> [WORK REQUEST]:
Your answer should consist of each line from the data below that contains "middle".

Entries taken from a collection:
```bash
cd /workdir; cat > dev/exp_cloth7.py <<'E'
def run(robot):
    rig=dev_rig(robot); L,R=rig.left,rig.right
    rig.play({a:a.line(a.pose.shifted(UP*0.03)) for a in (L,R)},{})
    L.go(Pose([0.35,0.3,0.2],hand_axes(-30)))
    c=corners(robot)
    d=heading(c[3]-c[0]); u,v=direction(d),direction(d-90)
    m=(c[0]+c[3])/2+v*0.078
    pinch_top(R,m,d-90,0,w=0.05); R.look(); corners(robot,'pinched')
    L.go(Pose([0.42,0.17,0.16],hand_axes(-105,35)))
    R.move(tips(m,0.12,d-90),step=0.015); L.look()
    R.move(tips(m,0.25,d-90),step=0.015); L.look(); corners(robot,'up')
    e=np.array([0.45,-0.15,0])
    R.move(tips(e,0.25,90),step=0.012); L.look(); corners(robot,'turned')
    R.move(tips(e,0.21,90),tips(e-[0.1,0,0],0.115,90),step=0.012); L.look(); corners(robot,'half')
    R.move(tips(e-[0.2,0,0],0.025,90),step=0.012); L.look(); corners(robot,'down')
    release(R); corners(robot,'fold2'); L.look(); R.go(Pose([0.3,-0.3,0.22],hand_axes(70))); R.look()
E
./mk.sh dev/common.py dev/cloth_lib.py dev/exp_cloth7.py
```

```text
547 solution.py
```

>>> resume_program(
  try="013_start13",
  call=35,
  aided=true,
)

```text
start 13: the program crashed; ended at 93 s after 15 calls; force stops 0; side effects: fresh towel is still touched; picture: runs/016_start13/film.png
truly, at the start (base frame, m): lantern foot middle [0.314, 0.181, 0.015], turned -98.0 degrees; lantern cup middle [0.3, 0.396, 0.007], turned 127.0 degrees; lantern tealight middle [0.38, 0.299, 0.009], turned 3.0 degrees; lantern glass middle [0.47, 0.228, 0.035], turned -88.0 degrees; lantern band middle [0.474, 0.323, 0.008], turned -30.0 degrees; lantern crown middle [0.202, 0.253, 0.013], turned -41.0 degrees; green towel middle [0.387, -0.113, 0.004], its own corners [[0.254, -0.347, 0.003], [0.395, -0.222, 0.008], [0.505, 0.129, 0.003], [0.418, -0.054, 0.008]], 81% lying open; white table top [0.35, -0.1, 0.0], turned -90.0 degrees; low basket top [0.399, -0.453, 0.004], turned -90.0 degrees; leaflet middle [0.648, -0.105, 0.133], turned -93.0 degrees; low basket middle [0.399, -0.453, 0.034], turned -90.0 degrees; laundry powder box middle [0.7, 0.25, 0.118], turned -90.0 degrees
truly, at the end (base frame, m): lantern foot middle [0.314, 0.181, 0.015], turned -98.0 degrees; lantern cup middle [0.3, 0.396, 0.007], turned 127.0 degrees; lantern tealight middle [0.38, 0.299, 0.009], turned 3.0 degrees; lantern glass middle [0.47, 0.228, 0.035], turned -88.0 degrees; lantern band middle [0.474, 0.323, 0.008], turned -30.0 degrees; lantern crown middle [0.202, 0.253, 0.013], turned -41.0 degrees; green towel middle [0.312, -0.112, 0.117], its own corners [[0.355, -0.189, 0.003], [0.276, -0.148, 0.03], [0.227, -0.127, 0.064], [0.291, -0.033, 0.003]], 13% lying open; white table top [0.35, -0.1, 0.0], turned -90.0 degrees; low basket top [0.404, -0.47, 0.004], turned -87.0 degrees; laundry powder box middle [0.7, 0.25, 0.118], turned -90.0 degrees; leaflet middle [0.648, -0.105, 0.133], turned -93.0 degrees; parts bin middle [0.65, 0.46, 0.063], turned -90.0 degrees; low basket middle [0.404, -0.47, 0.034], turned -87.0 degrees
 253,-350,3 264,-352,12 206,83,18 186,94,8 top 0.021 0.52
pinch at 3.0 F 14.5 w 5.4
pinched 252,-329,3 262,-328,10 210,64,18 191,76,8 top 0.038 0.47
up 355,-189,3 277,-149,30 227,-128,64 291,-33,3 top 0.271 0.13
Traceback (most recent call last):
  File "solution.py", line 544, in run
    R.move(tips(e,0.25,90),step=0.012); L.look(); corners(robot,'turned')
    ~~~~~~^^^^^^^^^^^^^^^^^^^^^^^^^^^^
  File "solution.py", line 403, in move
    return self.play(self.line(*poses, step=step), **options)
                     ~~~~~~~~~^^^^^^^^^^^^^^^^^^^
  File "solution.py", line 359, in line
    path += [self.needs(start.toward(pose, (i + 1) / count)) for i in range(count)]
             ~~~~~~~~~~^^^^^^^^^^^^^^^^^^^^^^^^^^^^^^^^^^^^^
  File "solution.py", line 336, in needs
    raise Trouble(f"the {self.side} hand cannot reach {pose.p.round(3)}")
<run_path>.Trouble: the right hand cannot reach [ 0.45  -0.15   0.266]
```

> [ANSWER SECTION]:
truly, at the start (base frame, m): lantern foot middle [0.314, 0.181, 0.015], turned -98.0 degrees; lantern cup middle [0.3, 0.396, 0.007], turned 127.0 degrees; lantern tealight middle [0.38, 0.299, 0.009], turned 3.0 degrees; lantern glass middle [0.47, 0.228, 0.035], turned -88.0 degrees; lantern band middle [0.474, 0.323, 0.008], turned -30.0 degrees; lantern crown middle [0.202, 0.253, 0.013], turned -41.0 degrees; green towel middle [0.387, -0.113, 0.004], its own corners [[0.254, -0.347, 0.003], [0.395, -0.222, 0.008], [0.505, 0.129, 0.003], [0.418, -0.054, 0.008]], 81% lying open; white table top [0.35, -0.1, 0.0], turned -90.0 degrees; low basket top [0.399, -0.453, 0.004], turned -90.0 degrees; leaflet middle [0.648, -0.105, 0.133], turned -93.0 degrees; low basket middle [0.399, -0.453, 0.034], turned -90.0 degrees; laundry powder box middle [0.7, 0.25, 0.118], turned -90.0 degrees
truly, at the end (base frame, m): lantern foot middle [0.314, 0.181, 0.015], turned -98.0 degrees; lantern cup middle [0.3, 0.396, 0.007], turned 127.0 degrees; lantern tealight middle [0.38, 0.299, 0.009], turned 3.0 degrees; lantern glass middle [0.47, 0.228, 0.035], turned -88.0 degrees; lantern band middle [0.474, 0.323, 0.008], turned -30.0 degrees; lantern crown middle [0.202, 0.253, 0.013], turned -41.0 degrees; green towel middle [0.312, -0.112, 0.117], its own corners [[0.355, -0.189, 0.003], [0.276, -0.148, 0.03], [0.227, -0.127, 0.064], [0.291, -0.033, 0.003]], 13% lying open; white table top [0.35, -0.1, 0.0], turned -90.0 degrees; low basket top [0.404, -0.47, 0.004], turned -87.0 degrees; laundry powder box middle [0.7, 0.25, 0.118], turned -90.0 degrees; leaflet middle [0.648, -0.105, 0.133], turned -93.0 degrees; parts bin middle [0.65, 0.46, 0.063], turned -90.0 degrees; low basket middle [0.404, -0.47, 0.034], turned -87.0 degrees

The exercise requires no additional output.